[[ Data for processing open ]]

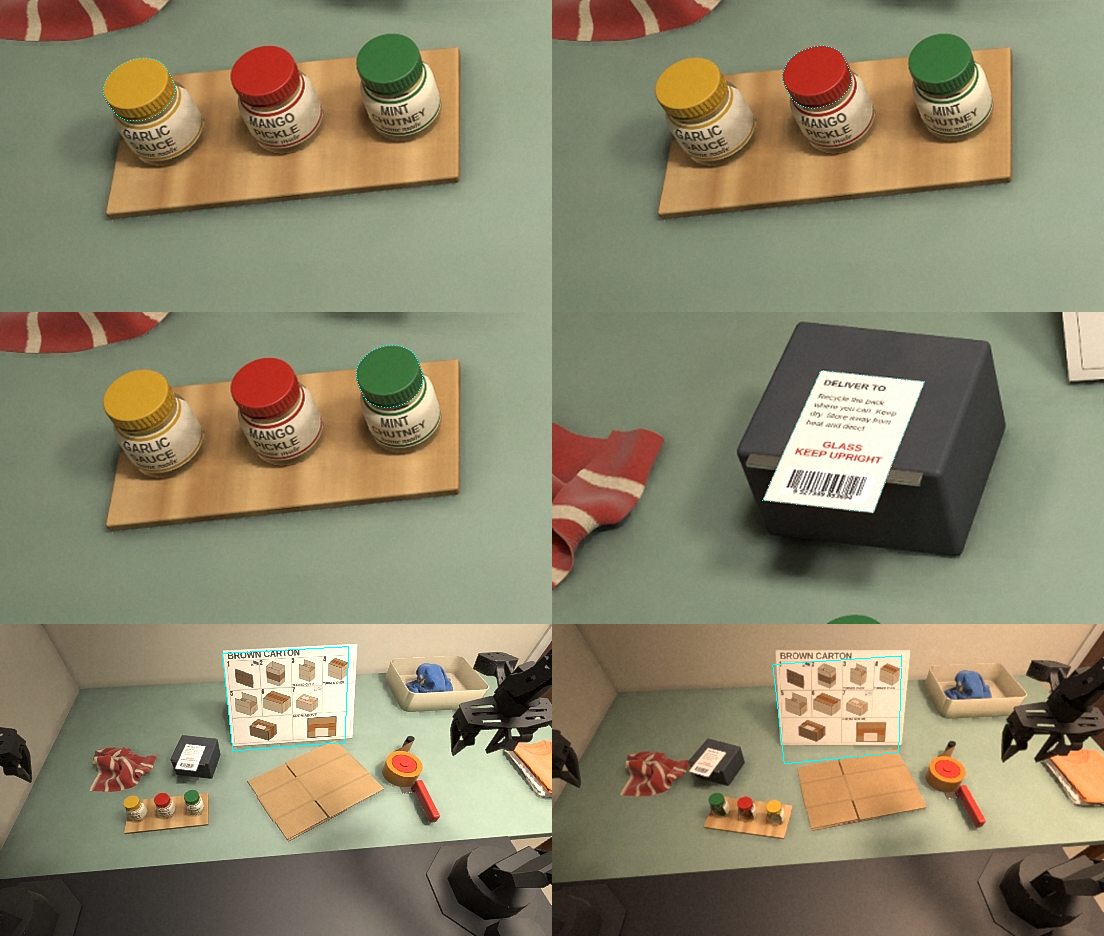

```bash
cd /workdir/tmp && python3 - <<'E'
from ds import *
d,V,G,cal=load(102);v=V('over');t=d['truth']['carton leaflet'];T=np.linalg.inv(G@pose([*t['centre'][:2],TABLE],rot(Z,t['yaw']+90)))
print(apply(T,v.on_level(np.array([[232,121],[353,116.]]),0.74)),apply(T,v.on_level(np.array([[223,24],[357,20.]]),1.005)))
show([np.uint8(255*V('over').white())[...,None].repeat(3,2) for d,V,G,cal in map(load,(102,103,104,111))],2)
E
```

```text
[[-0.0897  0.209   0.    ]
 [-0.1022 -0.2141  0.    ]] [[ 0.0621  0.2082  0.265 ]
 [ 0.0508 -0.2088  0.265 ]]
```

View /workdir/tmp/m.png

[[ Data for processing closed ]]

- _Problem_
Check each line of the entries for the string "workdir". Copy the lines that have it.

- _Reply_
cd /workdir/tmp && python3 - <<'E'
View /workdir/tmp/m.png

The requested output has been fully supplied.